Loss of JAK1 Function Causes G2/M Cell Cycle Defects Vulnerable to KIF18A Inhibition [Cal27 CRISPR Screen]

Therapeutic resistance to DNA damage is a significant challenge in oncology. To gain insight into biological mechanisms that cause DNA damage resistance and to inform strategies for achieving synergy with therapeutic radiation, we performed parallel pooled genetic CRISPR-Cas9 screening for survival in high-risk head and neck squamous cell carcinoma (HNSCC) subtypes. Surprisingly, in addition to known mediators of radiotherapy response, including ATM, DNAPK, and NF-?B signaling, loss of JAK1 was identified as a driver of tumor cell radioresistance. Knockout of JAK1 in HNSCC increased cell survival by enhancing the DNA damage-dependent G2/M cell cycle arrest and delaying progression to radiation-induced mitotic catastrophe. In line with this finding, both JAK1 knockout and kinase inhibition with abrocitinib prevented subsequent formation of radiation-induced micronuclei. Loss of JAK1 function did not affect canonical CDK1 signaling but instead reduced activation of PLK1 and AURKA, two kinases with auxiliary roles in the regulation of G2 and M phase progression. Correspondingly, using both EdU labelling and live cell imaging techniques, JAK1 loss was found to cause prolonged metaphase, mitotic slippage, and progression to tetraploidy. Targeting the mitotic kinesin KIF18A with the small molecule sovilnesib exacerbated mitotic stress and enhanced the efficacy of radiation. These studies establish KIF18A inhibition as a strategy to counteract the protective G2/M cell cycle arrest induced by DNA damage and to thus enhance tumor cell sensitivity to radiation therapy. Overall design: We performed a kinome-focused (Brunello gRNA library) CRISPR screen on the Cal27 HNSCC cell line with radiation as a selection pressure. Three seperate experimental replicates of the Cal27 cells were either irradiated or treated with a control regimen. Sequencing was then performed to determine gRNAs that were enriched or depeletd in the irradiated samples compared to unirradiated samples.

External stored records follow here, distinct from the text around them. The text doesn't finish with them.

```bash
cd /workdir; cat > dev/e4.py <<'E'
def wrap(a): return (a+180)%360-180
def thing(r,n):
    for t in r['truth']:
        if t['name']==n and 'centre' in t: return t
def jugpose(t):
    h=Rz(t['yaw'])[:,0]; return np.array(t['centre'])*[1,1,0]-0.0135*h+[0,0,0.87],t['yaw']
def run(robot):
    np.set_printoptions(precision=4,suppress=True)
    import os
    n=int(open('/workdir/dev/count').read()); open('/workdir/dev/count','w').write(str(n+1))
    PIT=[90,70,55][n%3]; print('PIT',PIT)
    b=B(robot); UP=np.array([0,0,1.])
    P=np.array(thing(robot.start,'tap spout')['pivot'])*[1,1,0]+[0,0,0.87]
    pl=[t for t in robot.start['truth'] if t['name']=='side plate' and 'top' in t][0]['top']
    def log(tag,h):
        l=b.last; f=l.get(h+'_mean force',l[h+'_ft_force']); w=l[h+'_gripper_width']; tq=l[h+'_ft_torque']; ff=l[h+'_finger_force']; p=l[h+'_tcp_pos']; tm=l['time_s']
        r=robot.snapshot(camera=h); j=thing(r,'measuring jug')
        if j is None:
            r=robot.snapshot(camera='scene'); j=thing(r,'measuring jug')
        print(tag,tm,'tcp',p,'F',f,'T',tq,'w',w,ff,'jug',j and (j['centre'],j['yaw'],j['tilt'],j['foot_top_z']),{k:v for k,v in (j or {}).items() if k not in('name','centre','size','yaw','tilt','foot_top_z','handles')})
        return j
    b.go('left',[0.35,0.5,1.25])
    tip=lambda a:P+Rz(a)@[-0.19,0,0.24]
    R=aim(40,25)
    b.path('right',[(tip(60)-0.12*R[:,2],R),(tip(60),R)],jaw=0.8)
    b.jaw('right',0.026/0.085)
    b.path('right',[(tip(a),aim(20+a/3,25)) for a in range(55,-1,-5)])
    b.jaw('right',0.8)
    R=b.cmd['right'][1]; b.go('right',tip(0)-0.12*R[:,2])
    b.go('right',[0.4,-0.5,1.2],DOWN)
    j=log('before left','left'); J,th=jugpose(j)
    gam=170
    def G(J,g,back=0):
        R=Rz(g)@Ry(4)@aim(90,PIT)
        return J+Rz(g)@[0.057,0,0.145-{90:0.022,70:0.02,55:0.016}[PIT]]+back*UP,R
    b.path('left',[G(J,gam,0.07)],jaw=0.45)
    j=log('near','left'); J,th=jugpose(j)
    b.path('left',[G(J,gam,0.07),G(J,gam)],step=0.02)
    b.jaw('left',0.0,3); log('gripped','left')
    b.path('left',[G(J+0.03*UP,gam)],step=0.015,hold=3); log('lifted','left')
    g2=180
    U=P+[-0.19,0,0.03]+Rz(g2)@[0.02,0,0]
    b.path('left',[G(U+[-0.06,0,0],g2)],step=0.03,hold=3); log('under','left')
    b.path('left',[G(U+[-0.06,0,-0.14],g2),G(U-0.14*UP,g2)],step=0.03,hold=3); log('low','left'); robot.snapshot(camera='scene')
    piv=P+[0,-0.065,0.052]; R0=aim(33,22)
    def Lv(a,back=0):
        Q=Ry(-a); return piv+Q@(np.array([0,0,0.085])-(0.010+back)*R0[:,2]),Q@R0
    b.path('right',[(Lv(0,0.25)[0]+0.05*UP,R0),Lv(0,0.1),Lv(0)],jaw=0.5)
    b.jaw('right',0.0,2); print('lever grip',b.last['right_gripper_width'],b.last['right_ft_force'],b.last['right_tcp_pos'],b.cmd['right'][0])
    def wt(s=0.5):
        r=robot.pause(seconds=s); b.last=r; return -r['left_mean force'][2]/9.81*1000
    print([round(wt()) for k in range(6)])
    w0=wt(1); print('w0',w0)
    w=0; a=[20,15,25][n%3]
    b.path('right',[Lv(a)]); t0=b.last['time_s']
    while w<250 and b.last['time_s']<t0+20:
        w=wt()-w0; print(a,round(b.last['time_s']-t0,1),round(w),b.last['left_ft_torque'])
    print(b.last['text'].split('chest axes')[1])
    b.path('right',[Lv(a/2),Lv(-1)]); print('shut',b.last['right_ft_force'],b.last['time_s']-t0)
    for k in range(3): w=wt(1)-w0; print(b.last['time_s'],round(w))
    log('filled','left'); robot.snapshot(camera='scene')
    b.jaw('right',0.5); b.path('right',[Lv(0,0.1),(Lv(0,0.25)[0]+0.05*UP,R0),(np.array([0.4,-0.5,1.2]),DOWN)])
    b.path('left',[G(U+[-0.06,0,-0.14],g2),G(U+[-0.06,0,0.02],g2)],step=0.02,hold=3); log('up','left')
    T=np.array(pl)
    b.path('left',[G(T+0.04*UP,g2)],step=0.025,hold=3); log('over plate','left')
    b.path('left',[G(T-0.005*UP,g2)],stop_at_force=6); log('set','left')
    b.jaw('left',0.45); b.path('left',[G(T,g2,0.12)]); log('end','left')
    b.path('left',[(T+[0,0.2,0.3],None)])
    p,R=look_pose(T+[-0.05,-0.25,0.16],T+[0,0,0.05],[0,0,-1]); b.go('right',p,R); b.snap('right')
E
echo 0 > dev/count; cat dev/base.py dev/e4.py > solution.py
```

DNA损伤治疗抗性是肿瘤学领域面临的重大挑战。为阐明DNA损伤治疗抗性的生物学机制，并为制定放疗协同治疗策略提供依据，我们针对高风险头颈部鳞状细胞癌（head and neck squamous cell carcinoma, HNSCC）亚型的细胞存活情况，开展了平行池化遗传CRISPR-Cas9筛选。令人意外的是，除了已知的放疗响应介导因子（如ATM、DNAPK以及核因子κB（NF-κB）信号通路）外，Janus激酶1（JAK1）基因缺失被鉴定为肿瘤细胞辐射抗性的驱动因素。HNSCC细胞中JAK1基因敲除可通过增强DNA损伤依赖性G2/M细胞周期阻滞，延缓辐射诱导的有丝分裂灾难进程，进而提升细胞存活率。与上述发现一致，JAK1基因敲除以及使用阿布昔替尼（abrocitinib）进行激酶抑制，均能阻断辐射诱导的微核形成。JAK1功能缺失并不会影响经典的细胞周期蛋白依赖性激酶1（CDK1）信号通路，反而会降低Polo样激酶1（PLK1）与Aurora激酶A（AURKA）的激活水平——这两种激酶在G2期与M期的进程调控中发挥辅助作用。相应地，通过EdU（5-乙炔基-2'-脱氧尿苷）标记与活细胞成像技术，研究发现JAK1缺失会导致细胞中期延长、有丝分裂滑移，并最终进展为四倍体。使用小分子抑制剂索维奈塞布（sovilnesib）靶向有丝分裂驱动蛋白KIF18A，可加剧有丝分裂应激并增强放疗疗效。本研究确立了KIF18A抑制策略，可抵消DNA损伤诱导的保护性G2/M细胞周期阻滞，从而提高肿瘤细胞对放疗的敏感性。整体实验设计：我们以辐射作为筛选压力，对Cal27 HNSCC细胞系开展激酶组靶向CRISPR筛选（采用Brunello向导RNA（gRNA）文库）。将3组独立生物学重复的Cal27细胞分别接受辐射处理或对照处理。随后通过测序，对比未辐射样本与辐射样本，鉴定出在辐射样本中富集或缺失的gRNA。